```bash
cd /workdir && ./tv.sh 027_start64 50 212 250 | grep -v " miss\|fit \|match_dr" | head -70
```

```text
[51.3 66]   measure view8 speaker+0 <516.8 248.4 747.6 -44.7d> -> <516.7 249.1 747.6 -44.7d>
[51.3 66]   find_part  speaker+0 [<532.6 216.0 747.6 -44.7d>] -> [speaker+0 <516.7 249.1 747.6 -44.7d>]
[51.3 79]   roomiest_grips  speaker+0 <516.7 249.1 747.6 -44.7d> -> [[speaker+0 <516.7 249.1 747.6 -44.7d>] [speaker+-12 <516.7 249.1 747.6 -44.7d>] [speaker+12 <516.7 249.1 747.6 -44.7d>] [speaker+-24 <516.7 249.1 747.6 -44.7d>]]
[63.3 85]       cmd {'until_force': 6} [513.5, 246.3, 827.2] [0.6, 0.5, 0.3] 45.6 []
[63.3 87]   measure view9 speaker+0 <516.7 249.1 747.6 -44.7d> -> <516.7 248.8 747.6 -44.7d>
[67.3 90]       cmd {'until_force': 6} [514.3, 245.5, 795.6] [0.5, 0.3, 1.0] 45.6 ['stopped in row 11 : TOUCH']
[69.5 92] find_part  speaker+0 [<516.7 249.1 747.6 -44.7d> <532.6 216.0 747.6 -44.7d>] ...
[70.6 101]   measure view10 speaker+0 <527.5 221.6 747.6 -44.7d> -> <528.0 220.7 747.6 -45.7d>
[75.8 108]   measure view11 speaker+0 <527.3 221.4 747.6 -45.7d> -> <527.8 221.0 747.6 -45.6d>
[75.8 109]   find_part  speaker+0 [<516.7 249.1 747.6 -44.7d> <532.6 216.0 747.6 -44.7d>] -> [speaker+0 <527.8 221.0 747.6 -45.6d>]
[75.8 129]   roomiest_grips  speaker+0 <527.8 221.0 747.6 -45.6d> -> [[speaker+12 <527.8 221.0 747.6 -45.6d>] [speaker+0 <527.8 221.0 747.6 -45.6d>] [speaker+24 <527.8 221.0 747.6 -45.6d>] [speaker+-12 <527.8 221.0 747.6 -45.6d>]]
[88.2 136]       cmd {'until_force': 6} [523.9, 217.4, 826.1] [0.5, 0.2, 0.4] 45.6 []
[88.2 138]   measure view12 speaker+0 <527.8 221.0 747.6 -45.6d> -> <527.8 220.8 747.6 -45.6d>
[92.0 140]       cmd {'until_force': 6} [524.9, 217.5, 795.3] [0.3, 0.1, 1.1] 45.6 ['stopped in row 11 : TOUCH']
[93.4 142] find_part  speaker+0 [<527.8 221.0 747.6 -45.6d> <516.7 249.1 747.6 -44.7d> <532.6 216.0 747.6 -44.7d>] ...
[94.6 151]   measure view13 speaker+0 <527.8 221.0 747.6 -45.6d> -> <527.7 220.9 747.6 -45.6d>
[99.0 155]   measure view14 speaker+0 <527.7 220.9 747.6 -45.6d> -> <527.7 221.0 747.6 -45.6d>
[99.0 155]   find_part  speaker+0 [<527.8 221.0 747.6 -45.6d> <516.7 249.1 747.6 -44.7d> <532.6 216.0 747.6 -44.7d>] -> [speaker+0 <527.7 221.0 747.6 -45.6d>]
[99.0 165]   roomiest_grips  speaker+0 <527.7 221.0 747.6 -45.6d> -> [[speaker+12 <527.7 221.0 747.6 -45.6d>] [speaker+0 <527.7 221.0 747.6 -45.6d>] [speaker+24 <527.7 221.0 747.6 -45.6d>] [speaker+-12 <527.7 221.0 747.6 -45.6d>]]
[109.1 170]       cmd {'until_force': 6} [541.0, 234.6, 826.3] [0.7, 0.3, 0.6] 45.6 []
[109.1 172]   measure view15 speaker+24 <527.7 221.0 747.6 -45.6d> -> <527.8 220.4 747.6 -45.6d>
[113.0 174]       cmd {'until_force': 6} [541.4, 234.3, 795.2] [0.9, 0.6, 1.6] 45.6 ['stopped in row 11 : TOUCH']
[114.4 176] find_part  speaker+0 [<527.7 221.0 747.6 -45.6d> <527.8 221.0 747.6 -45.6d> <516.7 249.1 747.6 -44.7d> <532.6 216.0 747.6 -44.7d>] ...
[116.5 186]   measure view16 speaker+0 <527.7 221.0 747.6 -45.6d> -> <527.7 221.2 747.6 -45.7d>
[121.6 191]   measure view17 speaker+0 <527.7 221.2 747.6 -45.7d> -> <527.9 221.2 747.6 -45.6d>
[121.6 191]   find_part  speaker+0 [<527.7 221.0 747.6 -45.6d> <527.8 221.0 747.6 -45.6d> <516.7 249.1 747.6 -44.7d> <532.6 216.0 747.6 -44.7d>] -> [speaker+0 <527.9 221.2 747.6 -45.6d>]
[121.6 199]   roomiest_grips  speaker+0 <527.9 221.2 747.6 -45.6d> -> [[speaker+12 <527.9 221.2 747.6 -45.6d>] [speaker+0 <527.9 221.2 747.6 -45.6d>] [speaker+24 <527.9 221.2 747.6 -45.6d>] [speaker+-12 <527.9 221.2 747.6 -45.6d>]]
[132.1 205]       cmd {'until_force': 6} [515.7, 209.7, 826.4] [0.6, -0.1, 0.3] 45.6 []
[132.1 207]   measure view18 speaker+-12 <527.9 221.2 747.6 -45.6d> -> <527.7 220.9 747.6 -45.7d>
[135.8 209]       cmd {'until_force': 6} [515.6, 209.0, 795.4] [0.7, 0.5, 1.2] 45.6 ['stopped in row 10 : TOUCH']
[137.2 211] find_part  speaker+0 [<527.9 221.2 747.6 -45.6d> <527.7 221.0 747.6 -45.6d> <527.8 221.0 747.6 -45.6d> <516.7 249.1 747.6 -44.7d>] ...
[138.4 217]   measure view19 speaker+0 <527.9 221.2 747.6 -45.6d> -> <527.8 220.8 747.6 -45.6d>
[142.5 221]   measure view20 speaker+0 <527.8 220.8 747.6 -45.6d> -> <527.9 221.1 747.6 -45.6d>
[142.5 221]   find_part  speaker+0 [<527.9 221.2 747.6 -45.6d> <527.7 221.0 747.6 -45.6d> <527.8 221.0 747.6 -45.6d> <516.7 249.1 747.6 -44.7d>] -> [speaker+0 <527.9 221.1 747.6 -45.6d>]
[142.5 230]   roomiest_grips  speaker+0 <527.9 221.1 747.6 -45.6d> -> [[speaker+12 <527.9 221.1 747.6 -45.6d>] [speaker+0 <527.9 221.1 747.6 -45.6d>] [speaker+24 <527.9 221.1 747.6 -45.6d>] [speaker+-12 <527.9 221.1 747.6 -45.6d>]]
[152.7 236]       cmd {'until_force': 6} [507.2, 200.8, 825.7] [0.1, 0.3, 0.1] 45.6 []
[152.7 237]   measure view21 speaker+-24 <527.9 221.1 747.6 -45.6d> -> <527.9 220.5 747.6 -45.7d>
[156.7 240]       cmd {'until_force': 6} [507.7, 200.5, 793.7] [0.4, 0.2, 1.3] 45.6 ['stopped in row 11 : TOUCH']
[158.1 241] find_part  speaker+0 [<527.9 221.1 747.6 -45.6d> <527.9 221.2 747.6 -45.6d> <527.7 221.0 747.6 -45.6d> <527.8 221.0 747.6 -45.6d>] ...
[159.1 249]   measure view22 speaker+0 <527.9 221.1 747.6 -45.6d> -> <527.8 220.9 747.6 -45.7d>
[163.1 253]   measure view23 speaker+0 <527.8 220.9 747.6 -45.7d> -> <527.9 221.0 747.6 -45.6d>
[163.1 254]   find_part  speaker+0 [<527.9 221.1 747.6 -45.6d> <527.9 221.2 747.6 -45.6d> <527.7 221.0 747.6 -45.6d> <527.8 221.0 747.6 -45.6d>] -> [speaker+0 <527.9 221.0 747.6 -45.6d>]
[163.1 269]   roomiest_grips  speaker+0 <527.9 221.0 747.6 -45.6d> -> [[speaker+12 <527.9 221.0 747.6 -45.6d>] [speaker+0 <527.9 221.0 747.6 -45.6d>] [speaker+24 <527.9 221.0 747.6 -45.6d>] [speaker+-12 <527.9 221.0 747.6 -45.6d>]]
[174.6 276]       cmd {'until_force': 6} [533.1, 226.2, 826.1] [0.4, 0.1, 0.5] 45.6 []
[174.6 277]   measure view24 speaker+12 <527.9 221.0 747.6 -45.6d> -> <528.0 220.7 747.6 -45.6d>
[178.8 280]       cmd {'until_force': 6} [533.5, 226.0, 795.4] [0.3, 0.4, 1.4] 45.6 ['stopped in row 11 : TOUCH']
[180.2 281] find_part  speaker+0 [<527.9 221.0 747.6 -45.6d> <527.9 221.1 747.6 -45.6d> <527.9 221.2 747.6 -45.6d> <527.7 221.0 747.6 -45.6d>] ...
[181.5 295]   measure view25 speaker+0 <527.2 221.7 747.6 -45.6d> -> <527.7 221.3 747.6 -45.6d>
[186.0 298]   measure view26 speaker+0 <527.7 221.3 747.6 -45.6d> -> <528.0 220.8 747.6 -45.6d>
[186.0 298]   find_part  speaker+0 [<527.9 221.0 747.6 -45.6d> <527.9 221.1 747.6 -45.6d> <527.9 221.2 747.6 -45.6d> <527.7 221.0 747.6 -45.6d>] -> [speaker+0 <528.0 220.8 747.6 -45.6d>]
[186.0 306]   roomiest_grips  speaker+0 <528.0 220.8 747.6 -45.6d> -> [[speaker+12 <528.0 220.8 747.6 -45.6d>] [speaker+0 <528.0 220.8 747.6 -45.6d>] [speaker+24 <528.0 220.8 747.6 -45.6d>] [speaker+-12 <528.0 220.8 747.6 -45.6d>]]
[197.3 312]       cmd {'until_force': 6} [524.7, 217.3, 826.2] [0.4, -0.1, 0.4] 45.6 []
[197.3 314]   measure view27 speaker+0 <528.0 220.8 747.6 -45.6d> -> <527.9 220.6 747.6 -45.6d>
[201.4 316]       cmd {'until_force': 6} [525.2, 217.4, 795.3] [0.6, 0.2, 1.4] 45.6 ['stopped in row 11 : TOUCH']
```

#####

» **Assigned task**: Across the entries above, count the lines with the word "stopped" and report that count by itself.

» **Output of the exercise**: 7